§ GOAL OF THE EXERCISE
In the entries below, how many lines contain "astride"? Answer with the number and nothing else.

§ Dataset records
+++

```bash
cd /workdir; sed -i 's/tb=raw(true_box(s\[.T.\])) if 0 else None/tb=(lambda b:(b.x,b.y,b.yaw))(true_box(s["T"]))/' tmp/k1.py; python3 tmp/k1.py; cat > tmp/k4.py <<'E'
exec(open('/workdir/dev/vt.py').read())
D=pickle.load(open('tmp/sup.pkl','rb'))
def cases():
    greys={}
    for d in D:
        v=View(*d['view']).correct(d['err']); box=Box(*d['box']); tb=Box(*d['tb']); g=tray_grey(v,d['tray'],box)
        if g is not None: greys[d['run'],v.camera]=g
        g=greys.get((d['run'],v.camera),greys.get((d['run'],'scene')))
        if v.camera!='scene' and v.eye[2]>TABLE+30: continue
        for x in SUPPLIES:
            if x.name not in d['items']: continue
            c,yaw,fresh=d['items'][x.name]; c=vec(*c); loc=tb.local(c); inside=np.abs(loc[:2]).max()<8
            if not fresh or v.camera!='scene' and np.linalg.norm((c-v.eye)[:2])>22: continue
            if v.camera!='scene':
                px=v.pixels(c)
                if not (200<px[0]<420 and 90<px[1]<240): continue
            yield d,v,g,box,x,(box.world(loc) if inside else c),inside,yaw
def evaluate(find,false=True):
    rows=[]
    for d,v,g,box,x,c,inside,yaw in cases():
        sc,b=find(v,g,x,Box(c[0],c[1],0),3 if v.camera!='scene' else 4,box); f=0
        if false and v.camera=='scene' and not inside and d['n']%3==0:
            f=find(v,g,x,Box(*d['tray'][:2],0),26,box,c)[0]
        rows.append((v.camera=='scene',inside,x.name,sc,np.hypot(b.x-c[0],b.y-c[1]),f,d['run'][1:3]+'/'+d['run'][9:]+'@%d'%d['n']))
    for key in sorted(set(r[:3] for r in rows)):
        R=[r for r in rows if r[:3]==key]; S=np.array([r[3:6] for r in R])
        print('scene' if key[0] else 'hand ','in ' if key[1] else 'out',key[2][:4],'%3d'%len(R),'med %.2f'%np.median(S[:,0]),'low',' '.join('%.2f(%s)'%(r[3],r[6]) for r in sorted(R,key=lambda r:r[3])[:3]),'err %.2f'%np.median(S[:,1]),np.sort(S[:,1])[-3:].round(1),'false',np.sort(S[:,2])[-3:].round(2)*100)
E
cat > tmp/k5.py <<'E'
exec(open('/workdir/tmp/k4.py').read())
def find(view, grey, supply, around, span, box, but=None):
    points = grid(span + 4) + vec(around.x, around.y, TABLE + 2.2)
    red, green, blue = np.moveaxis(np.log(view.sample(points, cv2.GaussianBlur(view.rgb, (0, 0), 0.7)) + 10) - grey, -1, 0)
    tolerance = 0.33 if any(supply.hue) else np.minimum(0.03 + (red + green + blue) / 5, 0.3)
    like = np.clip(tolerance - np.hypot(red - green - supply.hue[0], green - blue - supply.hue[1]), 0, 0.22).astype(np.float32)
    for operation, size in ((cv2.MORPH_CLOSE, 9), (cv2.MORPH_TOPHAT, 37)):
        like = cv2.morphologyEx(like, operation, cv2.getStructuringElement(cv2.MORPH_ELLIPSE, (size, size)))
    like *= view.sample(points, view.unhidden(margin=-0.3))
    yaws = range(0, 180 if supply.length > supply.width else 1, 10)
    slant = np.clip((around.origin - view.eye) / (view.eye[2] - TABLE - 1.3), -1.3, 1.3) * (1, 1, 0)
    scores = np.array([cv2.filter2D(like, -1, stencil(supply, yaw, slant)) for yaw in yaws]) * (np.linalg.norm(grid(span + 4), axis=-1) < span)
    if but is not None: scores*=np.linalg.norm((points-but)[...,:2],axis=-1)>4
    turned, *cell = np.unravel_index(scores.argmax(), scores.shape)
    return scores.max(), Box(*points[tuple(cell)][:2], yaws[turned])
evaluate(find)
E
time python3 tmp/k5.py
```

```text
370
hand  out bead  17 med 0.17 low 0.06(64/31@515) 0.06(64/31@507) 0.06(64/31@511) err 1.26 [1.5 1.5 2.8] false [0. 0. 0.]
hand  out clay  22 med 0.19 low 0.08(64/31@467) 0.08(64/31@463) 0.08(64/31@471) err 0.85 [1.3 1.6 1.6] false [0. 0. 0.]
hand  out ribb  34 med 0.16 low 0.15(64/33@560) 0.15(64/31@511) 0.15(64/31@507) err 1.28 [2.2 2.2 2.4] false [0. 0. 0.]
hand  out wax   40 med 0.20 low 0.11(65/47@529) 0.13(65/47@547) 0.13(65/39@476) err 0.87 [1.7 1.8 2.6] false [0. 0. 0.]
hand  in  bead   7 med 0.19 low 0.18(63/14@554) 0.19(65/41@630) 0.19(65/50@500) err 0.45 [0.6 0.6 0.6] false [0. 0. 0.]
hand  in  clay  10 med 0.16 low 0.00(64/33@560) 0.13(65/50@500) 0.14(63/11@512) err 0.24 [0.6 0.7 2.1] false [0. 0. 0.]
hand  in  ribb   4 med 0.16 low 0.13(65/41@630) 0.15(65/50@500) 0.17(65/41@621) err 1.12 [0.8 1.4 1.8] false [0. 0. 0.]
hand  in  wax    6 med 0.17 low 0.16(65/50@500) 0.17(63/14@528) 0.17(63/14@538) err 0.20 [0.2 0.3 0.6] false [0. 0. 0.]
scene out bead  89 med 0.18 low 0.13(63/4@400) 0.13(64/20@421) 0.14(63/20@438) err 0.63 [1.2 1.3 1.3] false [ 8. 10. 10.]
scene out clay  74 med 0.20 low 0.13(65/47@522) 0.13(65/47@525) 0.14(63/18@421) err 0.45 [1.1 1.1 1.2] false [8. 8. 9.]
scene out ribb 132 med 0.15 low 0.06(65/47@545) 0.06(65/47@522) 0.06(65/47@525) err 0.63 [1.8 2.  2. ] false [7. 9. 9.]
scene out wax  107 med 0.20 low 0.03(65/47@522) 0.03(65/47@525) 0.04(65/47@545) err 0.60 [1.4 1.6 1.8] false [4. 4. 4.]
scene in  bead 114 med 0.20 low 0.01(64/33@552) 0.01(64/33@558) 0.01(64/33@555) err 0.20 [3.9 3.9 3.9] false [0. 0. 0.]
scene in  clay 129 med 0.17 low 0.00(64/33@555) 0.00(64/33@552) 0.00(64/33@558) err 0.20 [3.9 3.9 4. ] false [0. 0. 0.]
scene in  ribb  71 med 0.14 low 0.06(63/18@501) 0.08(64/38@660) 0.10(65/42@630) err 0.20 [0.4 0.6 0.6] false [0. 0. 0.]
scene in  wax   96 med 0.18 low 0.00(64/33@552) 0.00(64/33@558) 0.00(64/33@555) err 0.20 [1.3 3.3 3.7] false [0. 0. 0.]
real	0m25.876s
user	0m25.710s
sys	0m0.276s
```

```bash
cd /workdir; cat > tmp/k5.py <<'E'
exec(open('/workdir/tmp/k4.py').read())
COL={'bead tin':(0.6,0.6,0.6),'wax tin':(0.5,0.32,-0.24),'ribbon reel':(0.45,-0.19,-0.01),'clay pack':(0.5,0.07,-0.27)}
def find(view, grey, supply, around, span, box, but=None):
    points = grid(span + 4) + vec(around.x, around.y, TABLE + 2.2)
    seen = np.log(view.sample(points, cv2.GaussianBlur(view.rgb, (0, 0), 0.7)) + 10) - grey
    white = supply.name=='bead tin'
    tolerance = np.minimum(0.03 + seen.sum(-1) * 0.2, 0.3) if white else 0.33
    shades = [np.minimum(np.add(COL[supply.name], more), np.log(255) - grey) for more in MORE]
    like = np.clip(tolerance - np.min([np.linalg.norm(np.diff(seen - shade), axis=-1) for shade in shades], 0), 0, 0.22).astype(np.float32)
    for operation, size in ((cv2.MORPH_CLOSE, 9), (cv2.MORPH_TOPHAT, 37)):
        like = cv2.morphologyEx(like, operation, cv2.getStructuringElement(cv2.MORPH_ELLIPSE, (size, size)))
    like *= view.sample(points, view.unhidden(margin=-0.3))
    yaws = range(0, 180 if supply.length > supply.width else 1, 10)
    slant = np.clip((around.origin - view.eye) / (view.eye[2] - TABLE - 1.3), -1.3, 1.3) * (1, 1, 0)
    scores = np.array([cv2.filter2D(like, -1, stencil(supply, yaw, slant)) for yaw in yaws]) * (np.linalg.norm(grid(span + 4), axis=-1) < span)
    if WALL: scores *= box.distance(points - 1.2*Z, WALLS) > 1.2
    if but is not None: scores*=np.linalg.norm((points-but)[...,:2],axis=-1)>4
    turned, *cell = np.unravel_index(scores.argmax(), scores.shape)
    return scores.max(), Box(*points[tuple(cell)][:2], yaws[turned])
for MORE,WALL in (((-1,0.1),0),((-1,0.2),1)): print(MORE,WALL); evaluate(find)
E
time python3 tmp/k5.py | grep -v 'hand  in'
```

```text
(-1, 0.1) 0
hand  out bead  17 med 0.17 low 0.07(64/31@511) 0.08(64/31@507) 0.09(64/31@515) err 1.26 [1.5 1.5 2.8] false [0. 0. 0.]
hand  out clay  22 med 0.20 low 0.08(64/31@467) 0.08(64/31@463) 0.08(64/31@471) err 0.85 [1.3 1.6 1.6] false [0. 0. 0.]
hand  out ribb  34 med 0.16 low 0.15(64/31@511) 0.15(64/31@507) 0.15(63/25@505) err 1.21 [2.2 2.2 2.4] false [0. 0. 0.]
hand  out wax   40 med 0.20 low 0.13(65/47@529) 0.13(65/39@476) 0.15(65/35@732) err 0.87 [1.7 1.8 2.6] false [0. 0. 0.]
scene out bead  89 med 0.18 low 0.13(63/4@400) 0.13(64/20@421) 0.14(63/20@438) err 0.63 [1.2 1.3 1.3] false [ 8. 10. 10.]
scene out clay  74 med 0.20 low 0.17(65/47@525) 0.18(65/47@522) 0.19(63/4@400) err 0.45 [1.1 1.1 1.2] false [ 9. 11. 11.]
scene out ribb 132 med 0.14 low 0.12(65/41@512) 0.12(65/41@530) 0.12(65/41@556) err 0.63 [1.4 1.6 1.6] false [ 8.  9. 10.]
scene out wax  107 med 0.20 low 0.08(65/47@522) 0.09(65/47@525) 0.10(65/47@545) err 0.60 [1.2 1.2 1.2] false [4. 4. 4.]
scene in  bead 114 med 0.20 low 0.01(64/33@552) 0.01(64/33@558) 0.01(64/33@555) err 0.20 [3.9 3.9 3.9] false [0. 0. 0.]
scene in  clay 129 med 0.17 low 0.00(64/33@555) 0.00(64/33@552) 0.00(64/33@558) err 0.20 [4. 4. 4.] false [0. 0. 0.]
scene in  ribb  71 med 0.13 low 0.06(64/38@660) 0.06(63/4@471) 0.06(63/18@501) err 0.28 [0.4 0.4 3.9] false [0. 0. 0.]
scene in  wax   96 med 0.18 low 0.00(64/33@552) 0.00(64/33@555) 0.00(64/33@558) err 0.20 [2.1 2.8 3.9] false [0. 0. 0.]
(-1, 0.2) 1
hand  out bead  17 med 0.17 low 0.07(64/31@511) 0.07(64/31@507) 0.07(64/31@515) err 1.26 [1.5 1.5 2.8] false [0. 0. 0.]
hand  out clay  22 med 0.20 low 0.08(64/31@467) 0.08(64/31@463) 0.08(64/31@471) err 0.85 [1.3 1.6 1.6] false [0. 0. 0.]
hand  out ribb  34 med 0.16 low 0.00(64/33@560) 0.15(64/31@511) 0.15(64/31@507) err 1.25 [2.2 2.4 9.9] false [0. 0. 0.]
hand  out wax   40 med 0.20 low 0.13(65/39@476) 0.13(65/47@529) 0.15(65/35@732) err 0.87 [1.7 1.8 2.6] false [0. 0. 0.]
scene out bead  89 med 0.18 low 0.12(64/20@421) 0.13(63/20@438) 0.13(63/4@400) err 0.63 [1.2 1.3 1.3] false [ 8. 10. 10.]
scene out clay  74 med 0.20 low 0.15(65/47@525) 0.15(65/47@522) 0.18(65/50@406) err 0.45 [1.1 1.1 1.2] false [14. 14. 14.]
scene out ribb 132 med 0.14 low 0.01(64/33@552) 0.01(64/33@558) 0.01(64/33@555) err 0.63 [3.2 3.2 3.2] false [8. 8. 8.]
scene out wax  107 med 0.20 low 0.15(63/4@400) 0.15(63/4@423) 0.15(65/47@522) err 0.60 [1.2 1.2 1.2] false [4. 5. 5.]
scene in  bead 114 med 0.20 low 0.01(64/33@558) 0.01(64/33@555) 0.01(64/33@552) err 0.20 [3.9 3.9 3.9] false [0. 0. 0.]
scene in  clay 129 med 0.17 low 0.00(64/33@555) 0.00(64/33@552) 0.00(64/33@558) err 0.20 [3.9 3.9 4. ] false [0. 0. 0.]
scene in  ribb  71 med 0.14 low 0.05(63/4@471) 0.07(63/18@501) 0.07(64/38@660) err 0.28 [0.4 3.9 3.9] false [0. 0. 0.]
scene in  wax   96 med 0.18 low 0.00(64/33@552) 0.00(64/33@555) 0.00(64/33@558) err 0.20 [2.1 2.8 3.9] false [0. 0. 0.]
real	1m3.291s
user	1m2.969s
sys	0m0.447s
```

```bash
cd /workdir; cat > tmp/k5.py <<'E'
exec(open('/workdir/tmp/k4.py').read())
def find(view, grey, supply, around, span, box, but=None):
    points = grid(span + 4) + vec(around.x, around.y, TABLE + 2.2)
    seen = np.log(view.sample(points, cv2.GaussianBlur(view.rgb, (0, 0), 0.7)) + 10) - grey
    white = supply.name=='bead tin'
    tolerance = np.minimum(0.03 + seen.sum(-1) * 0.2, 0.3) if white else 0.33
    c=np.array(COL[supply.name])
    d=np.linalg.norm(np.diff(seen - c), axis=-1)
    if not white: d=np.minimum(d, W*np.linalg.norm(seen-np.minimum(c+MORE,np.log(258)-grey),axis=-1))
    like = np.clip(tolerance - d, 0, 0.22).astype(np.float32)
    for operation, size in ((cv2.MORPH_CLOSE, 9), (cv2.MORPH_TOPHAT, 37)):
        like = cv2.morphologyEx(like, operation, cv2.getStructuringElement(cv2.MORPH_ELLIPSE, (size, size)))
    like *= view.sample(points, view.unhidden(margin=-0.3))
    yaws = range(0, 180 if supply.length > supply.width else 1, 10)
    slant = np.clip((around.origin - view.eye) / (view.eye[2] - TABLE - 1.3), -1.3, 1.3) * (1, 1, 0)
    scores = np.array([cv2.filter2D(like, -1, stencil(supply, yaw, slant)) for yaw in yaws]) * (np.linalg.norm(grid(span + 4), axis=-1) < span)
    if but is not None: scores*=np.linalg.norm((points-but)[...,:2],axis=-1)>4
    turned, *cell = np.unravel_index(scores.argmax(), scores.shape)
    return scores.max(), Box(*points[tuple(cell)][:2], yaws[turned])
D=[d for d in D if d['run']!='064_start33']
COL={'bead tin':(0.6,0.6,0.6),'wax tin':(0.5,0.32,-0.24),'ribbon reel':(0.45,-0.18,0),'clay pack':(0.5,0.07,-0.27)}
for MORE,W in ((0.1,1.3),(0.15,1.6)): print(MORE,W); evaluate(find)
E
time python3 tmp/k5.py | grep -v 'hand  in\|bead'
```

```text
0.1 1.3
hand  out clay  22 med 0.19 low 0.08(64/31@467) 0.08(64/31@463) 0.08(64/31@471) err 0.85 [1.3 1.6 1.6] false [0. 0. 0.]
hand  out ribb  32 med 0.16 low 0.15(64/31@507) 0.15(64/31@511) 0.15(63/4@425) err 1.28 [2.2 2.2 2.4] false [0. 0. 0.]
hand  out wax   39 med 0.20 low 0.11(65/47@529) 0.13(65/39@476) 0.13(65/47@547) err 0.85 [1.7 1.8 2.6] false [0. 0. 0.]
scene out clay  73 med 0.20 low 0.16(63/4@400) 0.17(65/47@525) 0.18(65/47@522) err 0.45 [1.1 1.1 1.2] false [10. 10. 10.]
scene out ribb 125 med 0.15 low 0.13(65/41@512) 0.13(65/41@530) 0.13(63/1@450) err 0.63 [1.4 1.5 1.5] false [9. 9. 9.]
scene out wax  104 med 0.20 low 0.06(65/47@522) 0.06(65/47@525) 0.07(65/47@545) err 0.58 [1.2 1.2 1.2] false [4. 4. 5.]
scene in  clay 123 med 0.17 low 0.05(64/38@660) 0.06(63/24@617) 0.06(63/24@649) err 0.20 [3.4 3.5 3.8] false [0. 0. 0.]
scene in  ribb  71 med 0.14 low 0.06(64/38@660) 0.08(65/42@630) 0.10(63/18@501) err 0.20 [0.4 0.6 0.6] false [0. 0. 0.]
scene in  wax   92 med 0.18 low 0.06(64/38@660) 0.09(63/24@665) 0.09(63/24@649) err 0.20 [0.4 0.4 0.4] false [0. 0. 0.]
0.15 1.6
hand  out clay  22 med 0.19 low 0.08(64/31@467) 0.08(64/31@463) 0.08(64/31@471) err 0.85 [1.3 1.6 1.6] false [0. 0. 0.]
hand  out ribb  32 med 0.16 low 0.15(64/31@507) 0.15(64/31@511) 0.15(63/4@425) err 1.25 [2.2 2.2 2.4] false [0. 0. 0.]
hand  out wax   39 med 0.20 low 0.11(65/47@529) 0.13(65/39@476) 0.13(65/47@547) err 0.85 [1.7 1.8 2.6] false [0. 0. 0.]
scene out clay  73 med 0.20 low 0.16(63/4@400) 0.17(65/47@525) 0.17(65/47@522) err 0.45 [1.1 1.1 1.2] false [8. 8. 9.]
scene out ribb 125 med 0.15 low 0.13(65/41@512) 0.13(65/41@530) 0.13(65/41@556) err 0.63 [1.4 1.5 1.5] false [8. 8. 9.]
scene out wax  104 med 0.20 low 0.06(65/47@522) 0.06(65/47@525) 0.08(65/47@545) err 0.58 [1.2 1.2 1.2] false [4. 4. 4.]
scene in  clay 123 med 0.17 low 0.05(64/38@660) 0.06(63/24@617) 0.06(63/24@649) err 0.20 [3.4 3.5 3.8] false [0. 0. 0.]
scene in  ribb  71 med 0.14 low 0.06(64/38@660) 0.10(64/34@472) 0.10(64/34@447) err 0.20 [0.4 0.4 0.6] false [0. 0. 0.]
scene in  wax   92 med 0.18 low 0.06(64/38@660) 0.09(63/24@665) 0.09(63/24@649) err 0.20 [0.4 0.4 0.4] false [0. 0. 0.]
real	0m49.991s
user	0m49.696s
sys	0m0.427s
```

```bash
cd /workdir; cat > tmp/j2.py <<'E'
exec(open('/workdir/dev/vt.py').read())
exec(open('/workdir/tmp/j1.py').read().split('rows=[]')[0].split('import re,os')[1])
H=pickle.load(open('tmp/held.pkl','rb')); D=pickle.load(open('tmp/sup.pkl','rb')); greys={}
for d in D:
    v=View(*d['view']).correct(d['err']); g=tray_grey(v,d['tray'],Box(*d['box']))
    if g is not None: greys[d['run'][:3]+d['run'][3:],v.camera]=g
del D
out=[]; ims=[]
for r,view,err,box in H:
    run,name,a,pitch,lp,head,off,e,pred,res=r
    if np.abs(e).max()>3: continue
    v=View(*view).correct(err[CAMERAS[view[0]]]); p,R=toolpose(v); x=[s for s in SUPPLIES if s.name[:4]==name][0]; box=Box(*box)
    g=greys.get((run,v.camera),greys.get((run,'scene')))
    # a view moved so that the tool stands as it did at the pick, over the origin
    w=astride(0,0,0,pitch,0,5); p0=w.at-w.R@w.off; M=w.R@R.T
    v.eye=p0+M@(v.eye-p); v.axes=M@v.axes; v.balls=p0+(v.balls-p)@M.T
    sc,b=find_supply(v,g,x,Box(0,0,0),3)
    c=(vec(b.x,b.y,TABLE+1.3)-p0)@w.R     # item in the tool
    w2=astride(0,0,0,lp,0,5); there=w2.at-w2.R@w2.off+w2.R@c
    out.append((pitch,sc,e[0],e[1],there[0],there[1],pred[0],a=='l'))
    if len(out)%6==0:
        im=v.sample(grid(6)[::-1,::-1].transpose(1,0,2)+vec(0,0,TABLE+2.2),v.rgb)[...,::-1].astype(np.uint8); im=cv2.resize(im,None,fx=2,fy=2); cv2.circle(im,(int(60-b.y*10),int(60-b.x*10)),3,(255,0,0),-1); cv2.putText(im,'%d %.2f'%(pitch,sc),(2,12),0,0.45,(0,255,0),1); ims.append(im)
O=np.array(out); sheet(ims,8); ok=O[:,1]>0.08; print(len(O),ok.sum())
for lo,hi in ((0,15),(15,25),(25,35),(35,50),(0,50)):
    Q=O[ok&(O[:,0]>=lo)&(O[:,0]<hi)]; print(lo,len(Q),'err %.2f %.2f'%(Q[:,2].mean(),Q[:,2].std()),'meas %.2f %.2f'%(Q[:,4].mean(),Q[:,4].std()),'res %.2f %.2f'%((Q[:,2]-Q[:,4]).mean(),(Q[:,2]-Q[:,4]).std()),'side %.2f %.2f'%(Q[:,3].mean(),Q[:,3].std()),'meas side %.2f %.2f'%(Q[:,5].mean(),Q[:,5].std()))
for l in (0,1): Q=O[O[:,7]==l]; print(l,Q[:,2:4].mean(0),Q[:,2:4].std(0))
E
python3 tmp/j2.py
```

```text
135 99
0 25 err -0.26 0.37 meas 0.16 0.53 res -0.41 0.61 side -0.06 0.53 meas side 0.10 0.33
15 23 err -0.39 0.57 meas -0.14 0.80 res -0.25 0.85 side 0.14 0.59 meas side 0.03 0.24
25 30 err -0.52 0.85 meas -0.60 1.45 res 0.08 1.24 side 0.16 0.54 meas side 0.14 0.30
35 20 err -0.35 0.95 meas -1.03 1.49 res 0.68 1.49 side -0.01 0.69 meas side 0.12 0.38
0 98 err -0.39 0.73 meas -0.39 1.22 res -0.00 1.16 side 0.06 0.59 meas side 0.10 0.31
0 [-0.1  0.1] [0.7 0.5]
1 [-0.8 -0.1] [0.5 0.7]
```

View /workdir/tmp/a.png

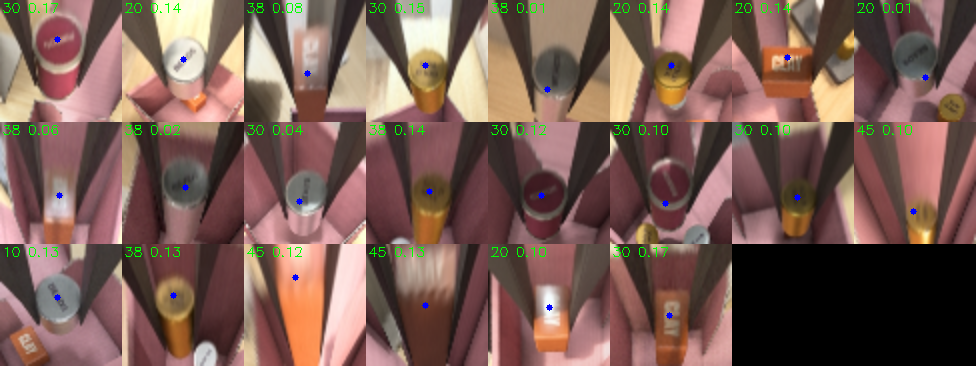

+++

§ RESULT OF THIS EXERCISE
2